589 So. 2d 1009 | Fla. Dist. Ct. App. | 1991
Lead Opinion
The state appeals the trial court’s order that granted appellee’s motion to suppress.
The record established that the investigation of appellee originated in the City of Fort Lauderdale, the territorial jurisdiction of the investigating officer, and therefore, the trial judge should not have granted appellee’s motion to suppress. See Goodman v. State, 399 So.2d 1120 (Fla. 4th DCA 1981) (municipal police officer has authority to conduct investigation outside jurisdiction if subject matter of investigation originated within his or her own jurisdiction). The confidential informant [Cl] had been convicted as the result of an arrest by the Fort Lauderdale Police Department. He contacted a Fort Lauderdale police officer because of the obligations of that conviction. That officer opened a file on the Cl and began an investigation. He had the Cl informer contact appellee by telephone, which the officer recorded on a telephone located at the Fort Lauderdale Police Department. Other phone calls were also recorded. When the Cl completed the plans for a drug deal to take place outside of Fort Lauderdale, the officer contacted a Broward Sheriff’s Department deputy, who took over the investigation which led to appellee’s arrest and the search of his residence.

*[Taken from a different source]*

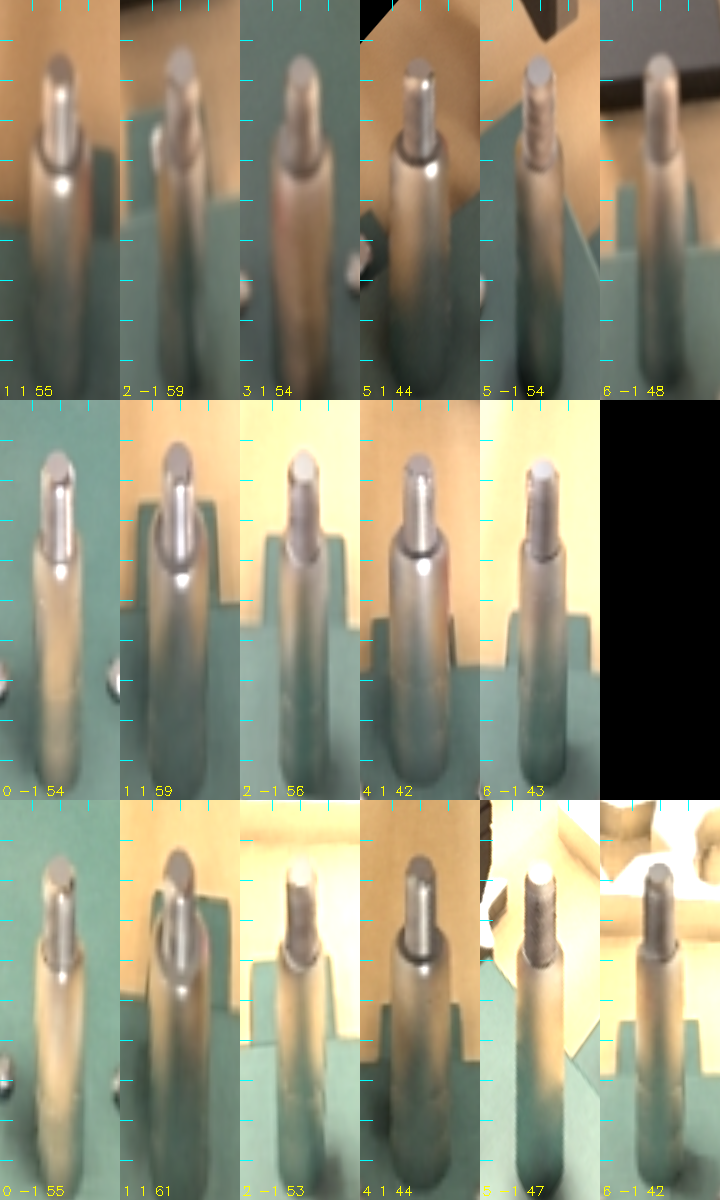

REVERSED AND REMANDED FOR FURTHER PROCEEDINGS CONSISTENT WITH THIS OPINION.
Dissenting Opinion
dissenting.
The issue on appeal is whether the trial court erred in holding that the Fort Laud-erdale detectives were acting outside of their territorial jurisdiction when they intercepted telephone conversations between a confidential informant and Price. In Goodman v. State, 399 So.2d 1120, 1121 (Fla. 4th DCA 1981), this Court held that a “municipal officer conducting an investigation outside his territorial jurisdiction, the subject matter of which originated in his own jurisdiction,” has not improperly exceeded his authority, (emphasis supplied). See also State v. Chapman, 376 So.2d 262 (Fla. 3d DCA 1979), cert. denied, 386 So.2d 642 (Fla.1980); Parker v. State, 362 So.2d 1033 (Fla. 1st DCA 1978), cert. denied, 373 So.2d 460 (Fla.1979).
In this case, the trial court emphasized that there was no evidence of any action taken by Price in the City of Fort Lauder-dale, and found that the subject matter of the Price investigation did not originate in Fort Lauderdale. I view the inquiry as to where an investigation originated as factual in nature, and therefore accept the factual finding, as I must, of the trial judge on this point.
The State argues that the Price investigation originated in Fort Lauderdale because the confidential informant initially communicated with Detective Losey in Fort Lauderdale. I do not believe that the place of an initial communication establishes all by itself as a matter of law that any following investigation must have originated in the jurisdiction of the initial communication. And even if it did, the record does not indicate that either Losey or the caller was in Fort Lauderdale at the time of this initial contact.
Although I very likely would have found as the State urges had I been the trial judge, I am not free to do so as an appellate judge. The ruling of the trial court on a motion to suppress comes to us engarbed with a coat of correctness, and we must interpret evidence, inferences and deductions to sustain the trial court’s ruling. Owen v. State, 560 So.2d 207 (Fla.), cert. denied, — U.S. -, 111 S.Ct. 152, 112 L.Ed.2d 118 (1990); State v. Nova, 361 So.2d 411 (Fla.1978); McNamara v. State, 357 So.2d 410 (Fla.1978). There is substantial competent evidence in the record in this case to support the conclusion that the subject matter of the investigation did not
I think an affirmance is required.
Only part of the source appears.